As to Plaintiff's request to “[e]xclude any photographs or images that were taken with the intent to humiliate and degrade him” (ECF No. 47), the Court is unclear about what exactly Plaintiff seeks. If Plaintiff seeks to exclude these photographs and images at a subsequent hearing or trial, then the Court denies this request as premature without prejudice to renew it before the District Judge later.

If Plaintiff seeks to exclude any such photographs from the Court's consideration on summary judgment, then he has failed to provide a legitimate basis for doing so. Although Plaintiff states that these photographs or images “are irrelevant to the factual circumstances of the incident” (ECF No. 47), they appear to include the very same photographs that form part of his complaint. (ECF No. 1 at 5) (alleging that “there should be no reason a picture of my butt out should be in his camera”). And in his most recent motion, Plaintiff reiterates his complaint that these photographs were taken with the intent to humiliate him. (ECF No. 47). Notably, “the choice of materials to be considered in conjunction with a summary judgment motion is within the discretion of the trial judge.” Moore v. Kwan, No. 12-CV-4120 (VSB), 2016 WL 9022575, at *2 n. 7 (S.D.N.Y. Mar. 30, 2016) (quoting Zenith Radio Corp. v. Matsushita Elec. Indus. Co., 494 F.Supp. 1161, 1168 (E.D. Pa. 1980)); see also Fed.R.Civ.P. 56(c)(3) (“The court need consider only the cited materials [during summary judgment], but it may consider other materials in the record.”). As such, the decision to consider these images-whether relevant or not- rests with the District Judge.

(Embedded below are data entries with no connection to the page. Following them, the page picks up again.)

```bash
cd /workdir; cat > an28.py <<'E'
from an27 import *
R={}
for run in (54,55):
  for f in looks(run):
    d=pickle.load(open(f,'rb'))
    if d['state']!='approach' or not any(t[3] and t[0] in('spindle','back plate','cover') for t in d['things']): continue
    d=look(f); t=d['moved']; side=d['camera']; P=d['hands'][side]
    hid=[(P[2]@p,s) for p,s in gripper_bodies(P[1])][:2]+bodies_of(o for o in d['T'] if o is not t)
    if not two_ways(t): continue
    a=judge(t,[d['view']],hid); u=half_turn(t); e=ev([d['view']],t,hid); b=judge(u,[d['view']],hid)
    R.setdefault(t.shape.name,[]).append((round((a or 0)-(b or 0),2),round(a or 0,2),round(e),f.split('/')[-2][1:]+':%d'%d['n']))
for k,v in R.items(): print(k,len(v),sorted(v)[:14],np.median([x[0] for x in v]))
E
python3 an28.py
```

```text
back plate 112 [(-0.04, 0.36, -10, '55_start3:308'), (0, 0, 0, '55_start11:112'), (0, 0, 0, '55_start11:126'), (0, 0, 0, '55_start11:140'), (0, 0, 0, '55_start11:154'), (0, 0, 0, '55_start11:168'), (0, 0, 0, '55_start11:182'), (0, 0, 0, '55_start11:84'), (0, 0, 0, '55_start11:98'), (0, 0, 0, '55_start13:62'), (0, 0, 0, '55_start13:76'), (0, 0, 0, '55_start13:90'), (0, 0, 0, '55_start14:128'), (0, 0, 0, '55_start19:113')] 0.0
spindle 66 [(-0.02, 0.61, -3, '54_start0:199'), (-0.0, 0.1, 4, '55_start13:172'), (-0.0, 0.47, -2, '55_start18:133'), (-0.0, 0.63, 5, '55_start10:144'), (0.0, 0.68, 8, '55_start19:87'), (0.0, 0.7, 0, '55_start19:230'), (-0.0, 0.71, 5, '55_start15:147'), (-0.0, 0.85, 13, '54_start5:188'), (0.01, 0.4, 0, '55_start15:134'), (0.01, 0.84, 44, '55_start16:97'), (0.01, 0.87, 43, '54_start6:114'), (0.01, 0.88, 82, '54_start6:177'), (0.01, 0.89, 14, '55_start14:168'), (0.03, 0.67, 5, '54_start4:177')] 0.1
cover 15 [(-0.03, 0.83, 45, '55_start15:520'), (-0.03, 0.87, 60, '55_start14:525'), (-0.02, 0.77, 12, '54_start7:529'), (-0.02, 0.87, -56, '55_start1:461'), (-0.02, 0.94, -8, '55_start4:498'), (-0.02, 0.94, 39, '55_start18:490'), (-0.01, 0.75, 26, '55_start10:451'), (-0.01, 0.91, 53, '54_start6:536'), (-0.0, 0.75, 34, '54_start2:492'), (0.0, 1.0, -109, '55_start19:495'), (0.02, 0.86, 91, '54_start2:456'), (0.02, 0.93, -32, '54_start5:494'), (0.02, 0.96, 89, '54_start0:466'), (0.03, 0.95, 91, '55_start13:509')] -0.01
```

Finally, if Plaintiff seeks to have these images filed under seal to prevent public disclosure on the docket, then the Court construes his request as a motion to seal. “Judicial documents are subject at common law to a potent and fundamental presumptive right of public access that predates even the U.S. Constitution,” Olson v. Major League Baseball, 29 F.4th 59, 87 (2d Cir. 2022), and is secured by the First Amendment, Bernstein v. Bernstein Litowitz Berger & Grossmann LLP, 814 F.3d 132, 141 (2d Cir. 2016). A “judicial document” is “a filed item that is relevant to the performance of the judicial function and useful in the judicial process.” Bernstein, 814 F.3d at 139 (internal quotation marks omitted). To overcome the presumption of public access, the court must make “specific, on-the-record findings” for each individual document that sealing (1) “is necessary to preserve higher values,” and (2) “is narrowly tailored to achieve that aim.” Brown v. Maxwell, 929 F.3d 41, 4748 (2d Cir. 2019).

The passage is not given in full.